Graupel, also called soft hail, snow pellets or "Grail," is precipitation that forms when supercooled droplets of water are collected and freeze on a falling snowflake, forming a two- to five-millimetre ball of rime.
It is a type of snow often related to avalanches. Indeed, there are many different types of snow and how they interact can lead to catastrophic circumstances.
Intrinsically, snow is a six-sided crystalline material. It is generated when the kinetic energy of water molecules is insufficient to overcome intermolecular forces. Each water molecule gets stuck in place in an intricate lattice with a hexagonal structure.
But snow comes in the form of beautiful six-sided flakes or hard little ice crystals which are more like pellets. The characteristics of a snowfall are a question of humidity, pressure and temperature during the formation process.
Once the flakes hit the ground, their structure and shape become even more important. When I look out my window, after a snowfall, I see an unbroken winter landscape - a sea of white. However, if I get up close, the interactions of the individual snowflakes leads to clumps through intermolecular forces.
This is something most kids intrinsically understand. Powder snow makes for lousy snowballs and snowmen. Even wet powder snow doesn't always have the cohesion for rolling into a ball. Similar, a blizzard of hard, sharp ice crystals doesn't allow a good snow fort to be built.
To build a good snow sculpture you need wet, semi-flaky stuff. It has to have good internal cohesion so everything stays stuck together but not be so water-laden that it is too heavy to move. Graupel is simply not suitable.
Graupel is fragile enough that it falls apart when touched. It is the white chunky snow that often accompanies ice crystals and looks like tiny pieces of Styrofoam.
In the mountains, the different types of snow can have a significant impact on slope stability. Dry snowflakes layered with graupel and covered by a heavy wet snow could be an accident waiting to happen. This is why back-country enthusiasts are encouraged to dig straight wall pits to check out the structure of the snow layers, particularly in areas prone to avalanche.
There is other science in an avalanche beyond snow structure. The angle of the slope is critical. Below about 25 degrees there is not enough force to start an avalanche. Above 60 degrees, the slope tends to self-clean as it is too steep to hold snow in the first place.

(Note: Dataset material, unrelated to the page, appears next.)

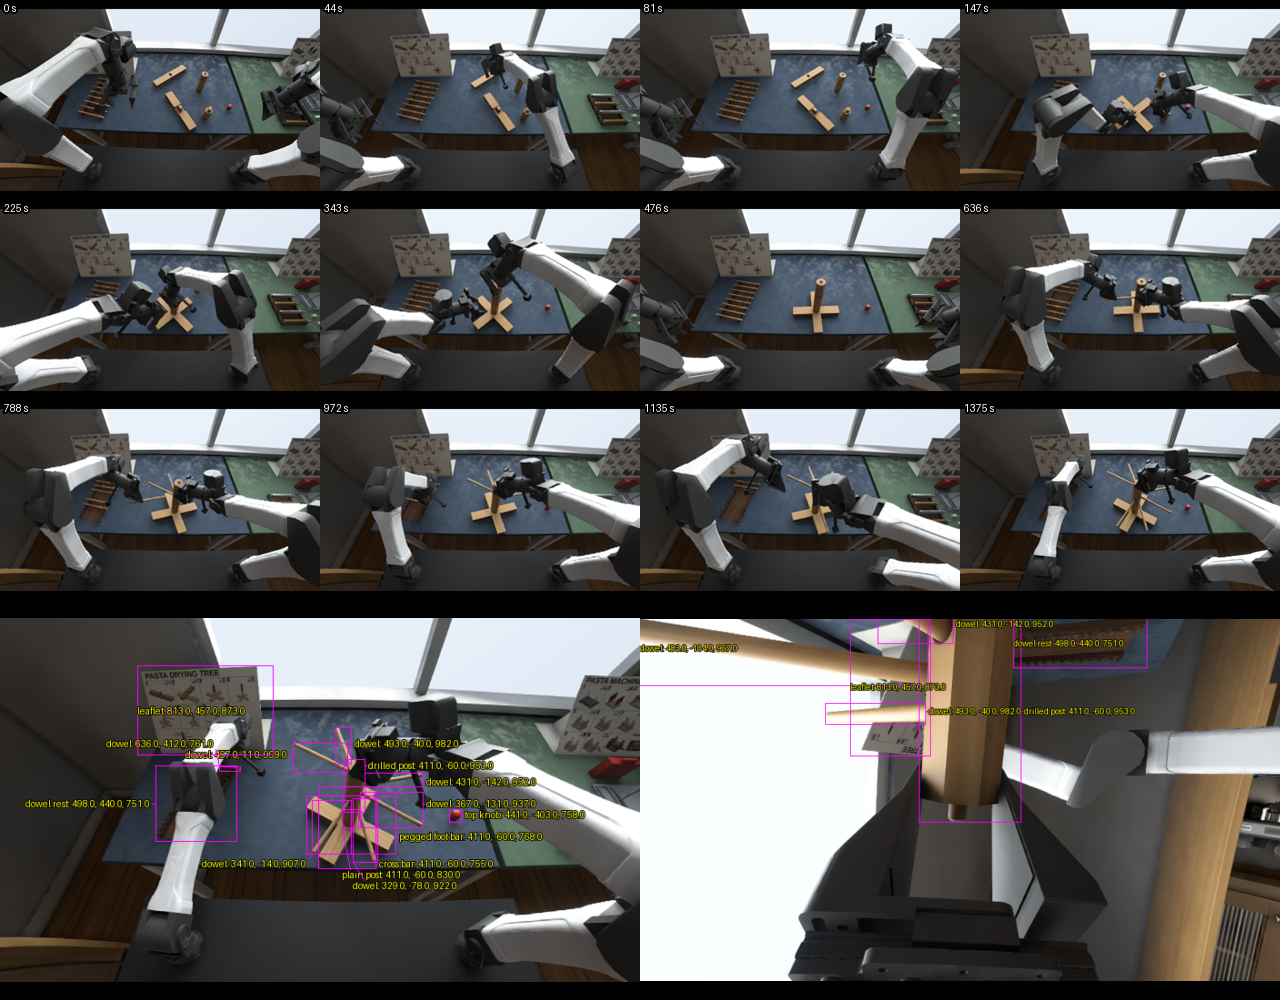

It is only between these limits that an avalanche can start. However, once it gets going, it can travel over shallower and steeper terrain. Indeed, all avalanches can be characterized by three zones: the start, the track and the run-out.
Typically, the starting zone will be above the tree line and near a ridge which will allow for a deep accumulation of snow. Start zones also tend to be on the leeward side away from the wind. The structure of the snow is typically layered as a result of changes in temperature. In essence, a freeze-thaw cycle can result in a layered structure mixing ice and heavy snow layers above and below layers of light, less dense material.
The result is sufficiently unstable that minor triggers can set a slab moving. As the snow moves down the track and into the run-out, scientists have been able to demonstrate that there are two general types of avalanche flows.
Dry avalanches are caused by too much stress in the snowpack. They consist of dry, individual particles of snow that move very quickly and generate a billowing cloud. These sorts of avalanches roar above the surface, reaching speeds as high as 130 km-h although they can pick up speed as they move downhill.
They don't tend to have much mass to them. Rather it is the force of the wind they generate that results in damage. A dry avalanche on Everest after the Nepal earthquake blew people and equipment hundreds of metres. Most of the casualties arose from hikers crashing into objects rather than being buried in snow.
Wet flows, on the other hand, are a result of the ultimate failure in the strength of the snowpack. They move much slower with speeds typically between 15 and 60 km-h. They are more massive and bear a strong resemblance to the sluffing of wet concrete. The shear mass involved can knock down trees and buildings. They are also more prone to burying any victims.
Many scientists study avalanches to both try to predict where they might occur and how to minimize both the loss of life and the damage they cause.
One thing that these scientists know for sure is that graupel is a dangerous component in any snow pack. It can act like tiny ball bearings and get the whole thing rolling.